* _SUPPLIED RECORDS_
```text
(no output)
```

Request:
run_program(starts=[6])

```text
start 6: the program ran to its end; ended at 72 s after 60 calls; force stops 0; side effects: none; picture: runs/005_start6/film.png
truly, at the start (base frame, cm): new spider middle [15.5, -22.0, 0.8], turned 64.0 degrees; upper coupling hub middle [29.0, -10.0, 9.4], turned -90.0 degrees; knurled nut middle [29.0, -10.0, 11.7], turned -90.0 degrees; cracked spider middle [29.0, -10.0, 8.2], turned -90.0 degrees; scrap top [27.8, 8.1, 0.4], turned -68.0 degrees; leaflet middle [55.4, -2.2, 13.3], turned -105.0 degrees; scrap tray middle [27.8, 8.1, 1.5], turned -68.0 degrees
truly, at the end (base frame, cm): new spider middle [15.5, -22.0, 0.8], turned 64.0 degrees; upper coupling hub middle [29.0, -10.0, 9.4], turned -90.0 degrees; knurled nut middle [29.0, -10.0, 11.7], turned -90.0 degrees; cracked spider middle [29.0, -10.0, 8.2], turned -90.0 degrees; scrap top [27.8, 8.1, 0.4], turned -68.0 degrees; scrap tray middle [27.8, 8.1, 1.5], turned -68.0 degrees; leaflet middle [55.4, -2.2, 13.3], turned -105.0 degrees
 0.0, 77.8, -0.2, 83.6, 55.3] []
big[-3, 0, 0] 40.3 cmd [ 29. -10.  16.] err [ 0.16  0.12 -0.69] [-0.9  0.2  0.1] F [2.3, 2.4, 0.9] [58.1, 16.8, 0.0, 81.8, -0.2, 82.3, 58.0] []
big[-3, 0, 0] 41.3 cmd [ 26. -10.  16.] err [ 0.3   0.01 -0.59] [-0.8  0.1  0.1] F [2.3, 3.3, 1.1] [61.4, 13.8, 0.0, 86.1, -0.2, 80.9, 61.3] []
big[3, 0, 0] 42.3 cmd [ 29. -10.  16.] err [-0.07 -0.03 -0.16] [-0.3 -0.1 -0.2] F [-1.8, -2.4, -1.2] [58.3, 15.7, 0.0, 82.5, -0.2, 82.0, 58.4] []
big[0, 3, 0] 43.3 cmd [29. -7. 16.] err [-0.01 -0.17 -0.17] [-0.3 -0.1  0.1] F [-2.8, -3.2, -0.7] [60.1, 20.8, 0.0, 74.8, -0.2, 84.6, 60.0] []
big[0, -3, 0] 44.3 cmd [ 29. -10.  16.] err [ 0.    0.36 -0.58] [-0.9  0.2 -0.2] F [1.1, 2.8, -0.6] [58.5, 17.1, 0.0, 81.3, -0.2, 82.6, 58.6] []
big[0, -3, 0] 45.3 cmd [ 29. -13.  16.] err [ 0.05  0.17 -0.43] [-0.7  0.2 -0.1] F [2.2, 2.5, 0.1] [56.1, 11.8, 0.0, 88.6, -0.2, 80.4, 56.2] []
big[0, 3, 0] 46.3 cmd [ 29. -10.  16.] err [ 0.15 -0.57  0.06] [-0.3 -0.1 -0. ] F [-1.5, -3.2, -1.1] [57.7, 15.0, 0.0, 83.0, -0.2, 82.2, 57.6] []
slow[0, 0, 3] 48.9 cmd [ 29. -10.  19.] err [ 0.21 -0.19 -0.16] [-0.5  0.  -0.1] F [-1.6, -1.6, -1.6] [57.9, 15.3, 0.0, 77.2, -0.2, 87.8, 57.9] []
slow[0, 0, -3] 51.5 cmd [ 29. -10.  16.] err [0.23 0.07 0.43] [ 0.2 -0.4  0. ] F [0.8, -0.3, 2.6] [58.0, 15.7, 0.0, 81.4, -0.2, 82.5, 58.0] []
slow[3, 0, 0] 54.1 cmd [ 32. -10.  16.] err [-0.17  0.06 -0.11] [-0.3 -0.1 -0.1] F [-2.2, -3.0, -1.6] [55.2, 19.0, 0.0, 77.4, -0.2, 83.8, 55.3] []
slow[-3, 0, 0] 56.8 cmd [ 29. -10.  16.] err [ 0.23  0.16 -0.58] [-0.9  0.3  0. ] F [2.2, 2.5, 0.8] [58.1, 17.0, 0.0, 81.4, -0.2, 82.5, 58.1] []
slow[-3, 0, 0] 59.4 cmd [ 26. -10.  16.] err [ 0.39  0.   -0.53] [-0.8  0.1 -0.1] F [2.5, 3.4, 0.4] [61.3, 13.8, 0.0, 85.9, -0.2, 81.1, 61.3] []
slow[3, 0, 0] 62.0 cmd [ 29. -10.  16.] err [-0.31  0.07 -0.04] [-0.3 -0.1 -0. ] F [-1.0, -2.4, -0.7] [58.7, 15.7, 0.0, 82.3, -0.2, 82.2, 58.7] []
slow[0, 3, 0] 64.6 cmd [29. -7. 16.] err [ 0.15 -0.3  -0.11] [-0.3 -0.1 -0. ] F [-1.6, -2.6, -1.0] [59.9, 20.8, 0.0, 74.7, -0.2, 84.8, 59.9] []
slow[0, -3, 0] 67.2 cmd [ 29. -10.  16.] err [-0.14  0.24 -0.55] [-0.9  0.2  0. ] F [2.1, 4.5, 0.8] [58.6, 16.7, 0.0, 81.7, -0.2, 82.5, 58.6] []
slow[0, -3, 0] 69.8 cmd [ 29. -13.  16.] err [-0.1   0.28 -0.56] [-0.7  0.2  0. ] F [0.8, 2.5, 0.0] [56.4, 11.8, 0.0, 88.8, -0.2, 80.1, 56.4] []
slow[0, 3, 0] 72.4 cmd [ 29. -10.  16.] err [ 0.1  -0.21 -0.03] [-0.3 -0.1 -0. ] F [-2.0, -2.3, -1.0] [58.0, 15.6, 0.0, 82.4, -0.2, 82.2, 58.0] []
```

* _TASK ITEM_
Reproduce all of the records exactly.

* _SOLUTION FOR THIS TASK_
```text
(no output)
```

Request:
run_program(starts=[6])

```text
start 6: the program ran to its end; ended at 72 s after 60 calls; force stops 0; side effects: none; picture: runs/005_start6/film.png
truly, at the start (base frame, cm): new spider middle [15.5, -22.0, 0.8], turned 64.0 degrees; upper coupling hub middle [29.0, -10.0, 9.4], turned -90.0 degrees; knurled nut middle [29.0, -10.0, 11.7], turned -90.0 degrees; cracked spider middle [29.0, -10.0, 8.2], turned -90.0 degrees; scrap top [27.8, 8.1, 0.4], turned -68.0 degrees; leaflet middle [55.4, -2.2, 13.3], turned -105.0 degrees; scrap tray middle [27.8, 8.1, 1.5], turned -68.0 degrees
truly, at the end (base frame, cm): new spider middle [15.5, -22.0, 0.8], turned 64.0 degrees; upper coupling hub middle [29.0, -10.0, 9.4], turned -90.0 degrees; knurled nut middle [29.0, -10.0, 11.7], turned -90.0 degrees; cracked spider middle [29.0, -10.0, 8.2], turned -90.0 degrees; scrap top [27.8, 8.1, 0.4], turned -68.0 degrees; scrap tray middle [27.8, 8.1, 1.5], turned -68.0 degrees; leaflet middle [55.4, -2.2, 13.3], turned -105.0 degrees
 0.0, 77.8, -0.2, 83.6, 55.3] []
big[-3, 0, 0] 40.3 cmd [ 29. -10.  16.] err [ 0.16  0.12 -0.69] [-0.9  0.2  0.1] F [2.3, 2.4, 0.9] [58.1, 16.8, 0.0, 81.8, -0.2, 82.3, 58.0] []
big[-3, 0, 0] 41.3 cmd [ 26. -10.  16.] err [ 0.3   0.01 -0.59] [-0.8  0.1  0.1] F [2.3, 3.3, 1.1] [61.4, 13.8, 0.0, 86.1, -0.2, 80.9, 61.3] []
big[3, 0, 0] 42.3 cmd [ 29. -10.  16.] err [-0.07 -0.03 -0.16] [-0.3 -0.1 -0.2] F [-1.8, -2.4, -1.2] [58.3, 15.7, 0.0, 82.5, -0.2, 82.0, 58.4] []
big[0, 3, 0] 43.3 cmd [29. -7. 16.] err [-0.01 -0.17 -0.17] [-0.3 -0.1  0.1] F [-2.8, -3.2, -0.7] [60.1, 20.8, 0.0, 74.8, -0.2, 84.6, 60.0] []
big[0, -3, 0] 44.3 cmd [ 29. -10.  16.] err [ 0.    0.36 -0.58] [-0.9  0.2 -0.2] F [1.1, 2.8, -0.6] [58.5, 17.1, 0.0, 81.3, -0.2, 82.6, 58.6] []
big[0, -3, 0] 45.3 cmd [ 29. -13.  16.] err [ 0.05  0.17 -0.43] [-0.7  0.2 -0.1] F [2.2, 2.5, 0.1] [56.1, 11.8, 0.0, 88.6, -0.2, 80.4, 56.2] []
big[0, 3, 0] 46.3 cmd [ 29. -10.  16.] err [ 0.15 -0.57  0.06] [-0.3 -0.1 -0. ] F [-1.5, -3.2, -1.1] [57.7, 15.0, 0.0, 83.0, -0.2, 82.2, 57.6] []
slow[0, 0, 3] 48.9 cmd [ 29. -10.  19.] err [ 0.21 -0.19 -0.16] [-0.5  0.  -0.1] F [-1.6, -1.6, -1.6] [57.9, 15.3, 0.0, 77.2, -0.2, 87.8, 57.9] []
slow[0, 0, -3] 51.5 cmd [ 29. -10.  16.] err [0.23 0.07 0.43] [ 0.2 -0.4  0. ] F [0.8, -0.3, 2.6] [58.0, 15.7, 0.0, 81.4, -0.2, 82.5, 58.0] []
slow[3, 0, 0] 54.1 cmd [ 32. -10.  16.] err [-0.17  0.06 -0.11] [-0.3 -0.1 -0.1] F [-2.2, -3.0, -1.6] [55.2, 19.0, 0.0, 77.4, -0.2, 83.8, 55.3] []
slow[-3, 0, 0] 56.8 cmd [ 29. -10.  16.] err [ 0.23  0.16 -0.58] [-0.9  0.3  0. ] F [2.2, 2.5, 0.8] [58.1, 17.0, 0.0, 81.4, -0.2, 82.5, 58.1] []
slow[-3, 0, 0] 59.4 cmd [ 26. -10.  16.] err [ 0.39  0.   -0.53] [-0.8  0.1 -0.1] F [2.5, 3.4, 0.4] [61.3, 13.8, 0.0, 85.9, -0.2, 81.1, 61.3] []
slow[3, 0, 0] 62.0 cmd [ 29. -10.  16.] err [-0.31  0.07 -0.04] [-0.3 -0.1 -0. ] F [-1.0, -2.4, -0.7] [58.7, 15.7, 0.0, 82.3, -0.2, 82.2, 58.7] []
slow[0, 3, 0] 64.6 cmd [29. -7. 16.] err [ 0.15 -0.3  -0.11] [-0.3 -0.1 -0. ] F [-1.6, -2.6, -1.0] [59.9, 20.8, 0.0, 74.7, -0.2, 84.8, 59.9] []
slow[0, -3, 0] 67.2 cmd [ 29. -10.  16.] err [-0.14  0.24 -0.55] [-0.9  0.2  0. ] F [2.1, 4.5, 0.8] [58.6, 16.7, 0.0, 81.7, -0.2, 82.5, 58.6] []
slow[0, -3, 0] 69.8 cmd [ 29. -13.  16.] err [-0.1   0.28 -0.56] [-0.7  0.2  0. ] F [0.8, 2.5, 0.0] [56.4, 11.8, 0.0, 88.8, -0.2, 80.1, 56.4] []
slow[0, 3, 0] 72.4 cmd [ 29. -10.  16.] err [ 0.1  -0.21 -0.03] [-0.3 -0.1 -0. ] F [-2.0, -2.3, -1.0] [58.0, 15.6, 0.0, 82.4, -0.2, 82.2, 58.0] []
```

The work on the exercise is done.